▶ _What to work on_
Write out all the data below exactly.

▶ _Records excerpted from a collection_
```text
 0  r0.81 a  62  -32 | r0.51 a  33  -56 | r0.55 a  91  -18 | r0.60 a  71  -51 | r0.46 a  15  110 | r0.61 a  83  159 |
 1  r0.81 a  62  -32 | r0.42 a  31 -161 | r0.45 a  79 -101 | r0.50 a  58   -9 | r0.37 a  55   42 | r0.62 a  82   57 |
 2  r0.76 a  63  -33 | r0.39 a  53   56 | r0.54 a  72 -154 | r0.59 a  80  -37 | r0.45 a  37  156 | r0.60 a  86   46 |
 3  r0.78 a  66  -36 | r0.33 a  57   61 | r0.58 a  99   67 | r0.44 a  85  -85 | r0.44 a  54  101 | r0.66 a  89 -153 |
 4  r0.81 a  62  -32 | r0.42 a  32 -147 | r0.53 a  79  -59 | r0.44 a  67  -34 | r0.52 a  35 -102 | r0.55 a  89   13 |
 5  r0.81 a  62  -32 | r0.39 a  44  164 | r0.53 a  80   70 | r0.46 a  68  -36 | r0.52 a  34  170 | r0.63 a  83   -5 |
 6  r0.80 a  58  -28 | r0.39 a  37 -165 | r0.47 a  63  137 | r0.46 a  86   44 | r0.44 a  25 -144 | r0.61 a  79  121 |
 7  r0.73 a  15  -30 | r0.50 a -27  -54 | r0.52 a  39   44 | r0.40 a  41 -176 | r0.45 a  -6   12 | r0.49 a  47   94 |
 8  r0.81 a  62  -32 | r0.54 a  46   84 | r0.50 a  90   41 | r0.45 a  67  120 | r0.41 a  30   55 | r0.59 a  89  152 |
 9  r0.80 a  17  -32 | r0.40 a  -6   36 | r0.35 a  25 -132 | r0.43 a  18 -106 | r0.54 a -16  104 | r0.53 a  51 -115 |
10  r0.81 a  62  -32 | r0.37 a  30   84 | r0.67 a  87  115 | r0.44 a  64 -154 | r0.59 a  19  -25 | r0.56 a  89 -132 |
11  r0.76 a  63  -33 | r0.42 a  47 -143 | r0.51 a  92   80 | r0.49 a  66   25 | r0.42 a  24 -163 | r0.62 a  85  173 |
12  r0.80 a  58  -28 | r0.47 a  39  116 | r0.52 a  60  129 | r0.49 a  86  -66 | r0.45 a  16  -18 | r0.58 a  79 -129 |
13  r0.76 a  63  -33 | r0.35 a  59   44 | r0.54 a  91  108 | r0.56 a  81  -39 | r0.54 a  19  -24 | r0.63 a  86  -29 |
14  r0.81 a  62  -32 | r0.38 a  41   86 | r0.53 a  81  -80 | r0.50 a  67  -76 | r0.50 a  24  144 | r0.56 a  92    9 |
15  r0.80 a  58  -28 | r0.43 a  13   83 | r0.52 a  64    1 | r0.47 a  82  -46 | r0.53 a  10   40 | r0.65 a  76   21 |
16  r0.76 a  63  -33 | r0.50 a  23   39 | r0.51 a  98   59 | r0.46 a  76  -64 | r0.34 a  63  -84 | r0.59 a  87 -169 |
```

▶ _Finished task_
```text
 0  r0.81 a  62  -32 | r0.51 a  33  -56 | r0.55 a  91  -18 | r0.60 a  71  -51 | r0.46 a  15  110 | r0.61 a  83  159 |
 1  r0.81 a  62  -32 | r0.42 a  31 -161 | r0.45 a  79 -101 | r0.50 a  58   -9 | r0.37 a  55   42 | r0.62 a  82   57 |
 2  r0.76 a  63  -33 | r0.39 a  53   56 | r0.54 a  72 -154 | r0.59 a  80  -37 | r0.45 a  37  156 | r0.60 a  86   46 |
 3  r0.78 a  66  -36 | r0.33 a  57   61 | r0.58 a  99   67 | r0.44 a  85  -85 | r0.44 a  54  101 | r0.66 a  89 -153 |
 4  r0.81 a  62  -32 | r0.42 a  32 -147 | r0.53 a  79  -59 | r0.44 a  67  -34 | r0.52 a  35 -102 | r0.55 a  89   13 |
 5  r0.81 a  62  -32 | r0.39 a  44  164 | r0.53 a  80   70 | r0.46 a  68  -36 | r0.52 a  34  170 | r0.63 a  83   -5 |
 6  r0.80 a  58  -28 | r0.39 a  37 -165 | r0.47 a  63  137 | r0.46 a  86   44 | r0.44 a  25 -144 | r0.61 a  79  121 |
 7  r0.73 a  15  -30 | r0.50 a -27  -54 | r0.52 a  39   44 | r0.40 a  41 -176 | r0.45 a  -6   12 | r0.49 a  47   94 |
 8  r0.81 a  62  -32 | r0.54 a  46   84 | r0.50 a  90   41 | r0.45 a  67  120 | r0.41 a  30   55 | r0.59 a  89  152 |
 9  r0.80 a  17  -32 | r0.40 a  -6   36 | r0.35 a  25 -132 | r0.43 a  18 -106 | r0.54 a -16  104 | r0.53 a  51 -115 |
10  r0.81 a  62  -32 | r0.37 a  30   84 | r0.67 a  87  115 | r0.44 a  64 -154 | r0.59 a  19  -25 | r0.56 a  89 -132 |
11  r0.76 a  63  -33 | r0.42 a  47 -143 | r0.51 a  92   80 | r0.49 a  66   25 | r0.42 a  24 -163 | r0.62 a  85  173 |
12  r0.80 a  58  -28 | r0.47 a  39  116 | r0.52 a  60  129 | r0.49 a  86  -66 | r0.45 a  16  -18 | r0.58 a  79 -129 |
13  r0.76 a  63  -33 | r0.35 a  59   44 | r0.54 a  91  108 | r0.56 a  81  -39 | r0.54 a  19  -24 | r0.63 a  86  -29 |
14  r0.81 a  62  -32 | r0.38 a  41   86 | r0.53 a  81  -80 | r0.50 a  67  -76 | r0.50 a  24  144 | r0.56 a  92    9 |
15  r0.80 a  58  -28 | r0.43 a  13   83 | r0.52 a  64    1 | r0.47 a  82  -46 | r0.53 a  10   40 | r0.65 a  76   21 |
16  r0.76 a  63  -33 | r0.50 a  23   39 | r0.51 a  98   59 | r0.46 a  76  -64 | r0.34 a  63  -84 | r0.59 a  87 -169 |
```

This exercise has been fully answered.